Share of high-fee yielding equity slips in MF industry's asset mix

While price-led erosion will have an impact on the asset base, the slowdown in equity flows will also weigh on industry’s ability to expand the asset size
The hit on the equity markets is likely to translate into lower revenues for the Rs 24-trillion MF industry, with the share of higher-fee generating equity assets shrinking to 37 per cent as of March 31 this year, as against 43 per cent a year ago.

“The fees charged on equity assets are usually higher than those charged on debt assets. With the share of equity shrinking in the overall pie, industry players will see their revenues come under pressure,” said a senior executive of a fund house.

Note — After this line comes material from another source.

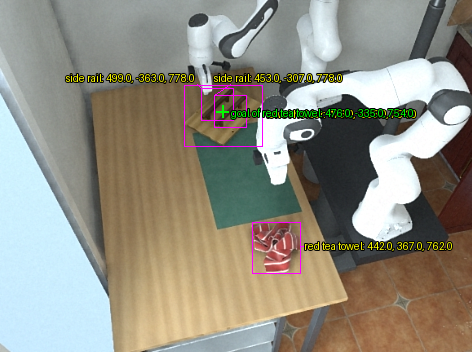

In 2018, the Securities and Exchange Board of India (Sebi) had tweaked the total expense ratio (TER) structures so that as schemes gain scale and size, TERs come off, and vice-versa.

While the cut in assets will allow MFs to charge higher TERs, overall revenues are likely to be hit.
“In the current context, as equity AUM (assets under management) have dipped materially, TERs on some funds have increased marginally. (But) trail commissions on AUM are fixed irrespective of the TER charged. Hence, yields may improve marginally, but the absolute revenue will fall, led by a dip in AUM,” Axis Capital said in a client note.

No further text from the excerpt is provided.